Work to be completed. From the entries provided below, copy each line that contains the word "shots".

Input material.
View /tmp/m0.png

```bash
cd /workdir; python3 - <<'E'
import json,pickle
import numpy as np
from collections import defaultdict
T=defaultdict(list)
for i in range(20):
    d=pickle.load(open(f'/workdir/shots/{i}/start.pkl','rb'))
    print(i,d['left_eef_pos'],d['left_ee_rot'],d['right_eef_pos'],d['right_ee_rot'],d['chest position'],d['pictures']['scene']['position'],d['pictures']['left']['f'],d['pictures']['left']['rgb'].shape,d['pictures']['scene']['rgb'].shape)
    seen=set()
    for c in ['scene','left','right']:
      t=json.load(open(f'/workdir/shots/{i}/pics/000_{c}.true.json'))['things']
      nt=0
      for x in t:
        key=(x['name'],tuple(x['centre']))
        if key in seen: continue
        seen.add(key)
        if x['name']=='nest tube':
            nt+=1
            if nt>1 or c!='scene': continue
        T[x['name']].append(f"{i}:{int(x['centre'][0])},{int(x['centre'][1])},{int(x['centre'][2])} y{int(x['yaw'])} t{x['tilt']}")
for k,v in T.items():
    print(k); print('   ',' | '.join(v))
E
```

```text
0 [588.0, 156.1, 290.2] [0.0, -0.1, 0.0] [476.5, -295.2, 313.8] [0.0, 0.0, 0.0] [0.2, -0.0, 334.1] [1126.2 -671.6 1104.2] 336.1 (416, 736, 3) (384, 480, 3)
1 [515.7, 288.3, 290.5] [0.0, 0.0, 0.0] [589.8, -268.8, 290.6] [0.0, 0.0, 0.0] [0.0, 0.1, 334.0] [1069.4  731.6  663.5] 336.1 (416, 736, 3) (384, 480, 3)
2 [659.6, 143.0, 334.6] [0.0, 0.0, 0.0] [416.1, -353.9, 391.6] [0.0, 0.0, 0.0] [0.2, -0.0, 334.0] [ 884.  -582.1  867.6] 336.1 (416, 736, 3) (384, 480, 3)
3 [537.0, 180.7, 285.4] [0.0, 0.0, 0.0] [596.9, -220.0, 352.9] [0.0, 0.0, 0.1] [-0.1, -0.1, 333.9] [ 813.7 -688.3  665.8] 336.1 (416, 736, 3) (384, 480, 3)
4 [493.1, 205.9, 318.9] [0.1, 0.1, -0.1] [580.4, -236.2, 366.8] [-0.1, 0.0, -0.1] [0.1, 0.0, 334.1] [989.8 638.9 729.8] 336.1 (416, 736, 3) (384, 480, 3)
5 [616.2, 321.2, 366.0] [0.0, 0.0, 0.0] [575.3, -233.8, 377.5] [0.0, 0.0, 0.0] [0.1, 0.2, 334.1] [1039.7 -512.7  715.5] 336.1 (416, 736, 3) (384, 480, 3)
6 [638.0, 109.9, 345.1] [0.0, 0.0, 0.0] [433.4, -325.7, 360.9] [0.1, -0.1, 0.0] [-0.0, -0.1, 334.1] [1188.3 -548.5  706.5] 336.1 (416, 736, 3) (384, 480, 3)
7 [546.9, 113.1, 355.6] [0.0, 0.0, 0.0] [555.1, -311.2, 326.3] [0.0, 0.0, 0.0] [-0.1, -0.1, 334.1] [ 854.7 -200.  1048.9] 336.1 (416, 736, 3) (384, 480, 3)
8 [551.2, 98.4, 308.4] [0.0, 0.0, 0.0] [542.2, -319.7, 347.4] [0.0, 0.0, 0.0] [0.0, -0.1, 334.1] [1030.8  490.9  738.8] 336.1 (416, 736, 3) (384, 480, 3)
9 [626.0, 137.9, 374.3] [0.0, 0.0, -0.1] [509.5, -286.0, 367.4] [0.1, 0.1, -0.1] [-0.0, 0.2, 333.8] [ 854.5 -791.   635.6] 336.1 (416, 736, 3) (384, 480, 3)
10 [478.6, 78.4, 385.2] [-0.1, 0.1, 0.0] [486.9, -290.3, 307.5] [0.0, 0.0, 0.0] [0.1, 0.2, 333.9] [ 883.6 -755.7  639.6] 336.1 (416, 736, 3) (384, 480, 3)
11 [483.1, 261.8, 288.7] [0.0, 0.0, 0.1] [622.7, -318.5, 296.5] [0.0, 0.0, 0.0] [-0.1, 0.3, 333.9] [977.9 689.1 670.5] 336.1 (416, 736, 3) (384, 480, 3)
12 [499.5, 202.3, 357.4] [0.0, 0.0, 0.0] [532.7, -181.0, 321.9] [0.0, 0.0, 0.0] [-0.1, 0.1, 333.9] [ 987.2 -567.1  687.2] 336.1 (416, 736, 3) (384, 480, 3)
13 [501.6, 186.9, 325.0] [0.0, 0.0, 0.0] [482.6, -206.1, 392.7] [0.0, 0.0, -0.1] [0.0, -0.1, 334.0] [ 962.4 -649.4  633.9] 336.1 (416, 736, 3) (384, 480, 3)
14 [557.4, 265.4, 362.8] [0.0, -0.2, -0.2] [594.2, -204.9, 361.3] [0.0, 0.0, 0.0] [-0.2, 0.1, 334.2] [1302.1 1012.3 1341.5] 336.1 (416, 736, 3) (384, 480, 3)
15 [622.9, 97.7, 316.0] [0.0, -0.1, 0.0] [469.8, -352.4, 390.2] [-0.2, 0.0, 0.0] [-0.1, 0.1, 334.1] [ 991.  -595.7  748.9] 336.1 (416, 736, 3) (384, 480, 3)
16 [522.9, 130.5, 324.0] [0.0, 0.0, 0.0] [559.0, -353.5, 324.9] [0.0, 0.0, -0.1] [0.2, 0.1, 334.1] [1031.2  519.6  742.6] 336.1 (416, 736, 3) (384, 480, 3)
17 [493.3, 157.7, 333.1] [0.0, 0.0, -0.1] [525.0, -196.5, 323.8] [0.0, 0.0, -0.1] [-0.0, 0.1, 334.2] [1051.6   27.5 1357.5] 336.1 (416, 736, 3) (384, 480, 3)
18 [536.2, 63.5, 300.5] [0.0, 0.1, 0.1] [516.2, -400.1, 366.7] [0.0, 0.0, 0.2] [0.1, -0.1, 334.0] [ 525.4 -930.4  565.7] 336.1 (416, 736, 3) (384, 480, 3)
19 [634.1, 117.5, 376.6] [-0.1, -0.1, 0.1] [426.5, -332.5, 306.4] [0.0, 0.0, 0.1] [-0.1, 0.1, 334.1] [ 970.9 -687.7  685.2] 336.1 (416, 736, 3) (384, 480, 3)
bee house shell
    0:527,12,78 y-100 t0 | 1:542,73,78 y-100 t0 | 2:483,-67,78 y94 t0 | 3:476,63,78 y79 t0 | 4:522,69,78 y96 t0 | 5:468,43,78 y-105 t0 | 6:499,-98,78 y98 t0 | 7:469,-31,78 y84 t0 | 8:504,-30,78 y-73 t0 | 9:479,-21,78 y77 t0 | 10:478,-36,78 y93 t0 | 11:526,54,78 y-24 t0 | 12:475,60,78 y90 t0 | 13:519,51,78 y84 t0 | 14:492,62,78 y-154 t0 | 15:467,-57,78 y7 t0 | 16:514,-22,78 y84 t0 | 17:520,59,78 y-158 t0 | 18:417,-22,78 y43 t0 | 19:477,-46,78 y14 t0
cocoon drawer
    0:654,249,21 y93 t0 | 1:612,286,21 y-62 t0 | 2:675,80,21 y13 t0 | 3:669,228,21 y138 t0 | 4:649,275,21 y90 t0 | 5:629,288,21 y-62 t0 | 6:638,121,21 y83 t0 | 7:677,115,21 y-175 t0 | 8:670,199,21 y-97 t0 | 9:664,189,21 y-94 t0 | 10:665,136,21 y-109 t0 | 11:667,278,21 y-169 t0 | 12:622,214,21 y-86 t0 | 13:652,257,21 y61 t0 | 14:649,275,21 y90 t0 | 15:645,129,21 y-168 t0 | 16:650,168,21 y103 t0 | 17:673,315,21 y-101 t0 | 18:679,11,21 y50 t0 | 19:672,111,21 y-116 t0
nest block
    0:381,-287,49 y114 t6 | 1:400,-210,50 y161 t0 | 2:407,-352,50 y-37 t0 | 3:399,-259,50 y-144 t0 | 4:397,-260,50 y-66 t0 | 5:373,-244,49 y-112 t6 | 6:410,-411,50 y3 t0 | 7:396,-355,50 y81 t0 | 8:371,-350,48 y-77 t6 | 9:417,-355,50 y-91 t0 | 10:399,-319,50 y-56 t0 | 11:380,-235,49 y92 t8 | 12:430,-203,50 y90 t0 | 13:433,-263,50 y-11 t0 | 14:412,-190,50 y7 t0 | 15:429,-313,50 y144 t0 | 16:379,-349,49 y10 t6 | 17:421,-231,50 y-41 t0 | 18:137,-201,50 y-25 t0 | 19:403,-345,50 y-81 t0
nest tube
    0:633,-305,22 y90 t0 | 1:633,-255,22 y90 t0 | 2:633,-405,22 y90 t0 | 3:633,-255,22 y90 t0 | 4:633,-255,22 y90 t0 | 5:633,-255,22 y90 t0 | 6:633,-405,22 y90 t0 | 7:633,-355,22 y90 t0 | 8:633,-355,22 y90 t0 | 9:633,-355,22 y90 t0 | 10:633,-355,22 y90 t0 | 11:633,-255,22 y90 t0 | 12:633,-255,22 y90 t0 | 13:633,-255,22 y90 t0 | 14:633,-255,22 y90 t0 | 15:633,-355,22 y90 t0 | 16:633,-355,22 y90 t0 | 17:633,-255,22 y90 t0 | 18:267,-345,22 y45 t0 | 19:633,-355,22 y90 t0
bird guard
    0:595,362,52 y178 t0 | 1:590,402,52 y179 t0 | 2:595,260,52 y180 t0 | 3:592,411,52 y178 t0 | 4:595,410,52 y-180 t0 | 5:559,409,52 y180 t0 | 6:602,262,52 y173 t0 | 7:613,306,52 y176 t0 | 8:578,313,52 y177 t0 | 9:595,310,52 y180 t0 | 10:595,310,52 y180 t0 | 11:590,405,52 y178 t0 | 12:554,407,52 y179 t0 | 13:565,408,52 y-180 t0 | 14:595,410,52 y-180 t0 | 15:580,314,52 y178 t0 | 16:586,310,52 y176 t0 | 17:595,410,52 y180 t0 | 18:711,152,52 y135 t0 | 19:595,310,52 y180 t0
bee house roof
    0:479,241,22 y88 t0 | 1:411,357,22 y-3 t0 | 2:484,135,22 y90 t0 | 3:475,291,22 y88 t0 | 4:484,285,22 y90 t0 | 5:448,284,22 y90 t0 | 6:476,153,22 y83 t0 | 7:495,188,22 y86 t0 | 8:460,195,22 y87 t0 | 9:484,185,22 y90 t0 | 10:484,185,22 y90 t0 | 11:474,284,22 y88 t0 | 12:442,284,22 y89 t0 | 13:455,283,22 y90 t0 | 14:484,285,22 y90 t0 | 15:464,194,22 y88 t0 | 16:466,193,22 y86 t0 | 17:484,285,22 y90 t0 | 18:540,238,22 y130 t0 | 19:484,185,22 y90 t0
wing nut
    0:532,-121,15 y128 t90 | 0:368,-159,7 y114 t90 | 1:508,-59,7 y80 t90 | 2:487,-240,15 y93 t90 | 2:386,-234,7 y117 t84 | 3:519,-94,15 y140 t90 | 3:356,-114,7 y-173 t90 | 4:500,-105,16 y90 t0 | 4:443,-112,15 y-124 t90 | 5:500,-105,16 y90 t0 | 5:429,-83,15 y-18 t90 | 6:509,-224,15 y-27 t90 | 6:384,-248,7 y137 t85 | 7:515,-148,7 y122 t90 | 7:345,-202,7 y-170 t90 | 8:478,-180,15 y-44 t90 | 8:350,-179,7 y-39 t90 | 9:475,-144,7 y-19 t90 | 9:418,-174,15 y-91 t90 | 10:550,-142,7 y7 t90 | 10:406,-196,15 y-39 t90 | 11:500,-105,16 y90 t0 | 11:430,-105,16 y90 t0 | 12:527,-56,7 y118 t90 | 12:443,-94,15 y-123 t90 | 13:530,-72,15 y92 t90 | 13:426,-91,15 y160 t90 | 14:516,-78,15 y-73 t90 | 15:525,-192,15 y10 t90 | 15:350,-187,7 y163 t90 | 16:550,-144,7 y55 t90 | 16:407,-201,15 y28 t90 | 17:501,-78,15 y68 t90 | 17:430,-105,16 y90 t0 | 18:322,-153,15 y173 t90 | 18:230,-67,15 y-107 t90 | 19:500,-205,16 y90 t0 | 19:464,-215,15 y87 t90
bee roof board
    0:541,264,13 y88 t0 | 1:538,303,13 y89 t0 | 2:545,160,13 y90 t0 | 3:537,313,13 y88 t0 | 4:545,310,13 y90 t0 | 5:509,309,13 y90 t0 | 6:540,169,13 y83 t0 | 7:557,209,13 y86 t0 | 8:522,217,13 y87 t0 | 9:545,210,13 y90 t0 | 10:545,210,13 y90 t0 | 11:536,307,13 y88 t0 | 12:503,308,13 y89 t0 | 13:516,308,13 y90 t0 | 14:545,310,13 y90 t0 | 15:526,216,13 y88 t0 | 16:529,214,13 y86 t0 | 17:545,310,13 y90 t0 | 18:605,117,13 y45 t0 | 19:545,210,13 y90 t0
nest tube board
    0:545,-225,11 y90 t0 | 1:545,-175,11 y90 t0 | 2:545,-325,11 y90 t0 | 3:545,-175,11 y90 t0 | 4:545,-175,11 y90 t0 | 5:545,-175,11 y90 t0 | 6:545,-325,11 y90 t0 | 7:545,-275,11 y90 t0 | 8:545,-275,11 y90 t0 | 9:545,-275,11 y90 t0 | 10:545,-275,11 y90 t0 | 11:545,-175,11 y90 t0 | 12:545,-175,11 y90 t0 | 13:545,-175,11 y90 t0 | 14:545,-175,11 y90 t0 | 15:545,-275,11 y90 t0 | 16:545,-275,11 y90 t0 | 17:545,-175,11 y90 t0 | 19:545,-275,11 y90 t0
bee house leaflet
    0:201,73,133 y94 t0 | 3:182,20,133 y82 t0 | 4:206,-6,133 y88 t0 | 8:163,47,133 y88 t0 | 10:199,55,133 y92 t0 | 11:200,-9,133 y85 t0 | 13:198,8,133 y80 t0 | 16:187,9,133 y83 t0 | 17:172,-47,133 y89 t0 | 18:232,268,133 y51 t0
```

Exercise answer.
    d=pickle.load(open(f'/workdir/shots/{i}/start.pkl','rb'))
      t=json.load(open(f'/workdir/shots/{i}/pics/000_{c}.true.json'))['things']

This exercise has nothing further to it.